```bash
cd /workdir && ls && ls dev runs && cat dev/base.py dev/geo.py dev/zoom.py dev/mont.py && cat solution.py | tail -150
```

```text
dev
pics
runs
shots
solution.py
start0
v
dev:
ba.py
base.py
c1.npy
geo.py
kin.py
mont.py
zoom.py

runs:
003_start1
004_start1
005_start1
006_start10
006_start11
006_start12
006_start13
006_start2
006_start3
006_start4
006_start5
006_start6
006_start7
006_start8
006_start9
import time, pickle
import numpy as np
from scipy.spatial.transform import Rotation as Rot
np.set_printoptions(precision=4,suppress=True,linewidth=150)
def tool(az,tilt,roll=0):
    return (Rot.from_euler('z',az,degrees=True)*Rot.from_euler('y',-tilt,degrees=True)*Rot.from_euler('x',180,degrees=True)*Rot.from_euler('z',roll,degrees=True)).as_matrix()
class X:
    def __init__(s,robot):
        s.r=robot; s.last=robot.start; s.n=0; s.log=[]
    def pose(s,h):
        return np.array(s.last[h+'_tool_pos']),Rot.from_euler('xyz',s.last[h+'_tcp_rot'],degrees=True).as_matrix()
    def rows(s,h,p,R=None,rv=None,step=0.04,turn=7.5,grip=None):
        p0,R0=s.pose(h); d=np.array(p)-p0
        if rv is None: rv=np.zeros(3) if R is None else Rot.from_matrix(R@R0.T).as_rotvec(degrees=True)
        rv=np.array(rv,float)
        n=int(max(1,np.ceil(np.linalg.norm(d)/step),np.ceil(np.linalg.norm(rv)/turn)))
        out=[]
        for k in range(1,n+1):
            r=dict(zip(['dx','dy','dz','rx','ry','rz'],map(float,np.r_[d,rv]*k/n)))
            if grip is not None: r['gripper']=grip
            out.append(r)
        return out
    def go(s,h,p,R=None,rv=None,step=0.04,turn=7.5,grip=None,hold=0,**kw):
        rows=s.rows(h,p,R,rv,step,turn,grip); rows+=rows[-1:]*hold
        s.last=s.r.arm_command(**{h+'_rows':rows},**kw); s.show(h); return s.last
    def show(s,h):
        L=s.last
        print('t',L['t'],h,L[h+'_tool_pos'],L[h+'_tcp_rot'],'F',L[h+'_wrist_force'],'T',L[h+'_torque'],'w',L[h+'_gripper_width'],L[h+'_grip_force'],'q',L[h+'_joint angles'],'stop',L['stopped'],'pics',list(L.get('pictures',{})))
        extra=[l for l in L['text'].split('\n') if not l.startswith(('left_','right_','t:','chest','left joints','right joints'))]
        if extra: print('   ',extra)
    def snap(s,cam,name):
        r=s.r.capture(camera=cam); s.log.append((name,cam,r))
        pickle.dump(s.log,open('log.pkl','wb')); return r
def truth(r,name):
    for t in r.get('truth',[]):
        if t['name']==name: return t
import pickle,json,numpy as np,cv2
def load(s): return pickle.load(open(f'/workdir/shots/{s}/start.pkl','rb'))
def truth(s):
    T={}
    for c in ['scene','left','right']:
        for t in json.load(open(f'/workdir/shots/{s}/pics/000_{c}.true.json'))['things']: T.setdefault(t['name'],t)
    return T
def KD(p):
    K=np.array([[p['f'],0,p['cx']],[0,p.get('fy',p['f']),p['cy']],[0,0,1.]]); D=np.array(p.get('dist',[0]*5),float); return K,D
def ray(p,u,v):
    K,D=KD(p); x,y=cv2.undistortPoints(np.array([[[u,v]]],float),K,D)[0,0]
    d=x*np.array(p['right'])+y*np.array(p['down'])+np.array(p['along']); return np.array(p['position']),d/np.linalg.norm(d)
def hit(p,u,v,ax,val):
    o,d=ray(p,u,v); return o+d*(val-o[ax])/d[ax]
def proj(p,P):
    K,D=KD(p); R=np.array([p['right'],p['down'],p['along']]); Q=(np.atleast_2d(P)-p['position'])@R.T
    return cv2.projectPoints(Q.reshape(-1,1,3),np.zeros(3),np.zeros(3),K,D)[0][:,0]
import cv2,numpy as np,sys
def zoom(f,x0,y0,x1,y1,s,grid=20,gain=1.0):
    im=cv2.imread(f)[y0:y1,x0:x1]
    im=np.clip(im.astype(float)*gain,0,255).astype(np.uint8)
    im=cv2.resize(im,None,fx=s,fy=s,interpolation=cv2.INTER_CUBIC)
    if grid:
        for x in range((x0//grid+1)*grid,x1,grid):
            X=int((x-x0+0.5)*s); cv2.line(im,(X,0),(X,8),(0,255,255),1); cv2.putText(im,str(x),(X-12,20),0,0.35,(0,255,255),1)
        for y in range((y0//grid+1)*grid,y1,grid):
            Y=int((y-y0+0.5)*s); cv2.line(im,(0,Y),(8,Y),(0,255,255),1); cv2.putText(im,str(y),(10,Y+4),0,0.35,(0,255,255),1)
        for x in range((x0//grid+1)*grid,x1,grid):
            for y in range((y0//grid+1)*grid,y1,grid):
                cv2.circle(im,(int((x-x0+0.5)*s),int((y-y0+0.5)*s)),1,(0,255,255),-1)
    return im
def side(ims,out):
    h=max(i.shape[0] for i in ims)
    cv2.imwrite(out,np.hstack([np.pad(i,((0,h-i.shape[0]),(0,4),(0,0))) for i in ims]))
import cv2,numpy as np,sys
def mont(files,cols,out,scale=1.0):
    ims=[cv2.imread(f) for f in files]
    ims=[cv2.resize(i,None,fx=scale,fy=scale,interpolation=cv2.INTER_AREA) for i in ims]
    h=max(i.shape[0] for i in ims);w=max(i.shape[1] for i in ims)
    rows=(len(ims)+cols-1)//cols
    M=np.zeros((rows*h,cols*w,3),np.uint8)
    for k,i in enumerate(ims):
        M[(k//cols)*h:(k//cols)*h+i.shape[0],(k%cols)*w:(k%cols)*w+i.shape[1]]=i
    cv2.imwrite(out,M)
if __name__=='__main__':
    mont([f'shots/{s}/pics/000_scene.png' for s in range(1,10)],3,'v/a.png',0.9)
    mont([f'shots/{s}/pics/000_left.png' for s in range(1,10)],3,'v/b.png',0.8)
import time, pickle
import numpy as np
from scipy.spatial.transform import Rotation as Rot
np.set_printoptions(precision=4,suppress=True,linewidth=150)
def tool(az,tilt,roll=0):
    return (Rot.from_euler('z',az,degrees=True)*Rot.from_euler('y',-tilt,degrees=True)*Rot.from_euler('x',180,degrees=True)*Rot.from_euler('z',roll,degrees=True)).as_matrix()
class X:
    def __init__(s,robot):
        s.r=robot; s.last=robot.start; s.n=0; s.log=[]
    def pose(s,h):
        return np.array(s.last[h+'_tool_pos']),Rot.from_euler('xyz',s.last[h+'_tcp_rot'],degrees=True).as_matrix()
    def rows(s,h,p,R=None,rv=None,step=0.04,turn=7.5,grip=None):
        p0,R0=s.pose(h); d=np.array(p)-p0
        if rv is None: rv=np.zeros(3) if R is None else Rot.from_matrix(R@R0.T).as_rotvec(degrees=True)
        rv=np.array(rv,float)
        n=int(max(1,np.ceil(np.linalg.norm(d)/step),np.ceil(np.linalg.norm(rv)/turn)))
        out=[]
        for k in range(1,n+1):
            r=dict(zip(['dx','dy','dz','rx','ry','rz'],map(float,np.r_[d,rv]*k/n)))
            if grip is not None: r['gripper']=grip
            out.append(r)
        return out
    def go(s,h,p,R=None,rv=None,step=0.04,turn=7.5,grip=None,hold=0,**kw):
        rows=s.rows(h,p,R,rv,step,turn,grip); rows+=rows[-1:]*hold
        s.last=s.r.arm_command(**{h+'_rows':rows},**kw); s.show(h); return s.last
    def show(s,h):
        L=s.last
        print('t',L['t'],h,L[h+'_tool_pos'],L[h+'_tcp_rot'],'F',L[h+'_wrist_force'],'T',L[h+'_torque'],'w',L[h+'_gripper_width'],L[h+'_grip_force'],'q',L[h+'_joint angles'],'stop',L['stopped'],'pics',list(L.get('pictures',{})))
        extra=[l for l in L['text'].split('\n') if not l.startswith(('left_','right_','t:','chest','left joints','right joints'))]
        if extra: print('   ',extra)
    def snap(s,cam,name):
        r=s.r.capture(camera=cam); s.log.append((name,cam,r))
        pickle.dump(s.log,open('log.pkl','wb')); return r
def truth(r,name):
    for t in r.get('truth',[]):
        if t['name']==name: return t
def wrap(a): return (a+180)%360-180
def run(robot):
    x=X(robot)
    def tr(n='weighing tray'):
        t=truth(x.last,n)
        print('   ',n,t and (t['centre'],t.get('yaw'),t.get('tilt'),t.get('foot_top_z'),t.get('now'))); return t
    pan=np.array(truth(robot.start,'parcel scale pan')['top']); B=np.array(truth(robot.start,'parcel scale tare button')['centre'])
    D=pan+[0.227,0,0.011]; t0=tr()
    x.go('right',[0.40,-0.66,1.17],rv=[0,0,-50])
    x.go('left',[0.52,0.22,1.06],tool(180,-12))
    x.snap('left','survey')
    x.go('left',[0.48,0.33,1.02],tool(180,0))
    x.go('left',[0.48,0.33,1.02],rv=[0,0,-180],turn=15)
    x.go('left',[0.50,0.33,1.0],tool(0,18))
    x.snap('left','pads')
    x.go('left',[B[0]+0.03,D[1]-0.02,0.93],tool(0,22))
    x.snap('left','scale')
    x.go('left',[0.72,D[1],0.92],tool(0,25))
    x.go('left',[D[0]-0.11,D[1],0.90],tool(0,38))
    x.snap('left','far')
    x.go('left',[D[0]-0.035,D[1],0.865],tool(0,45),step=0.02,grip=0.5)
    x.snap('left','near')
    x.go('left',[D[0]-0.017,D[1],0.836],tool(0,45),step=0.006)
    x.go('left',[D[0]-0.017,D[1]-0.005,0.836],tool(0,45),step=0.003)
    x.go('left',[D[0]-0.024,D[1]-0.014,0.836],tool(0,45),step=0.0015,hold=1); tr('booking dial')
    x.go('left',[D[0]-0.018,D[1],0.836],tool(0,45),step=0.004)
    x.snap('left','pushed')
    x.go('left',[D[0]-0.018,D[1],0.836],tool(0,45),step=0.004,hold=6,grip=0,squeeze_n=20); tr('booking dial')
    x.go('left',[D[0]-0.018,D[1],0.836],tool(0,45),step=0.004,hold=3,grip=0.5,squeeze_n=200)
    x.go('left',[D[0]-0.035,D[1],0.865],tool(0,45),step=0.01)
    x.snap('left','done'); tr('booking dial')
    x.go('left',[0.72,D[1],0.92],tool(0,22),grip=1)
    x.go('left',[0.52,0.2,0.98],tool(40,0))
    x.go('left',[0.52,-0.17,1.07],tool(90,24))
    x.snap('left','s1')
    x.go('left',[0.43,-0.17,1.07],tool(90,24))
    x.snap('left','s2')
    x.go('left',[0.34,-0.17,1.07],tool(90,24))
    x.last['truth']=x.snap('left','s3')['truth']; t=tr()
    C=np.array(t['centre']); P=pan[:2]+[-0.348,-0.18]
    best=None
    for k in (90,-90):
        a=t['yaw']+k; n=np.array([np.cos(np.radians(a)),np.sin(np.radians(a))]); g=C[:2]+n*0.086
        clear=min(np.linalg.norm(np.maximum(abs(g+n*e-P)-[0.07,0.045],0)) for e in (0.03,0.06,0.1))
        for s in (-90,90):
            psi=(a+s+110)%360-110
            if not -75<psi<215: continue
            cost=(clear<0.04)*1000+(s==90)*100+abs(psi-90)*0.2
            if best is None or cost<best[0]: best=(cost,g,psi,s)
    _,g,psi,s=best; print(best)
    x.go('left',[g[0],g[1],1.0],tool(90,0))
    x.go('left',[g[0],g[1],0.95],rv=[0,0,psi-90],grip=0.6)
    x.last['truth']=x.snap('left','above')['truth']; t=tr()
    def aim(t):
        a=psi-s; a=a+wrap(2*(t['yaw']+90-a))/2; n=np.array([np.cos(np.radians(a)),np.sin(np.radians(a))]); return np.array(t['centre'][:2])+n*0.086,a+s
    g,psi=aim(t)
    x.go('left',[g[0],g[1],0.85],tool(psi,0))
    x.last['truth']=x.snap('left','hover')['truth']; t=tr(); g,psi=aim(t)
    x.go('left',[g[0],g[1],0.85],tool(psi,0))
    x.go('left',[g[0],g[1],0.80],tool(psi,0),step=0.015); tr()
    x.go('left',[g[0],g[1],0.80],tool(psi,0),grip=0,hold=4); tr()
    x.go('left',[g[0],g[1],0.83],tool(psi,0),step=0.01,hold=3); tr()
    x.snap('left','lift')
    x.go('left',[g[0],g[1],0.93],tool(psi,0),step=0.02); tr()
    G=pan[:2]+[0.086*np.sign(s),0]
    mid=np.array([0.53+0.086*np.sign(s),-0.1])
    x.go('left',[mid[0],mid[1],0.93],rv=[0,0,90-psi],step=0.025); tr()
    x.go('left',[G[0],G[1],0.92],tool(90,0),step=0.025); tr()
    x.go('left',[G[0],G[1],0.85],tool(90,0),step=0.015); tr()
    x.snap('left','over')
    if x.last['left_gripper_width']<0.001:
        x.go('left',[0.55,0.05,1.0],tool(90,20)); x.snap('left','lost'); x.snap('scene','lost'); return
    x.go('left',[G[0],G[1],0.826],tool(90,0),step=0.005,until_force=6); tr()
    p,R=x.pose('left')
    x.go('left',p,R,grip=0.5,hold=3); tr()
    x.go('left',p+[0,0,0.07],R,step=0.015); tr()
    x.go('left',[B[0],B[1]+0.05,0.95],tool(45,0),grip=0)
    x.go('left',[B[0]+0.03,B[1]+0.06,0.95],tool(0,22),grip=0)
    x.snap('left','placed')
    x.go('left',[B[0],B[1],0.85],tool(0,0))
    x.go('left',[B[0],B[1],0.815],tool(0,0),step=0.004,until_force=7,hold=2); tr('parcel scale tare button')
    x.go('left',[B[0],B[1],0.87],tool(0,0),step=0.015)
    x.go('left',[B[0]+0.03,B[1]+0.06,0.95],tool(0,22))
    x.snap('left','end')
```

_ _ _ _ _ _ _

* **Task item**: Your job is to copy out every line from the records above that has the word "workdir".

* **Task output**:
cd /workdir && ls && ls dev runs && cat dev/base.py dev/geo.py dev/zoom.py dev/mont.py && cat solution.py | tail -150
def load(s): return pickle.load(open(f'/workdir/shots/{s}/start.pkl','rb'))
        for t in json.load(open(f'/workdir/shots/{s}/pics/000_{c}.true.json'))['things']: T.setdefault(t['name'],t)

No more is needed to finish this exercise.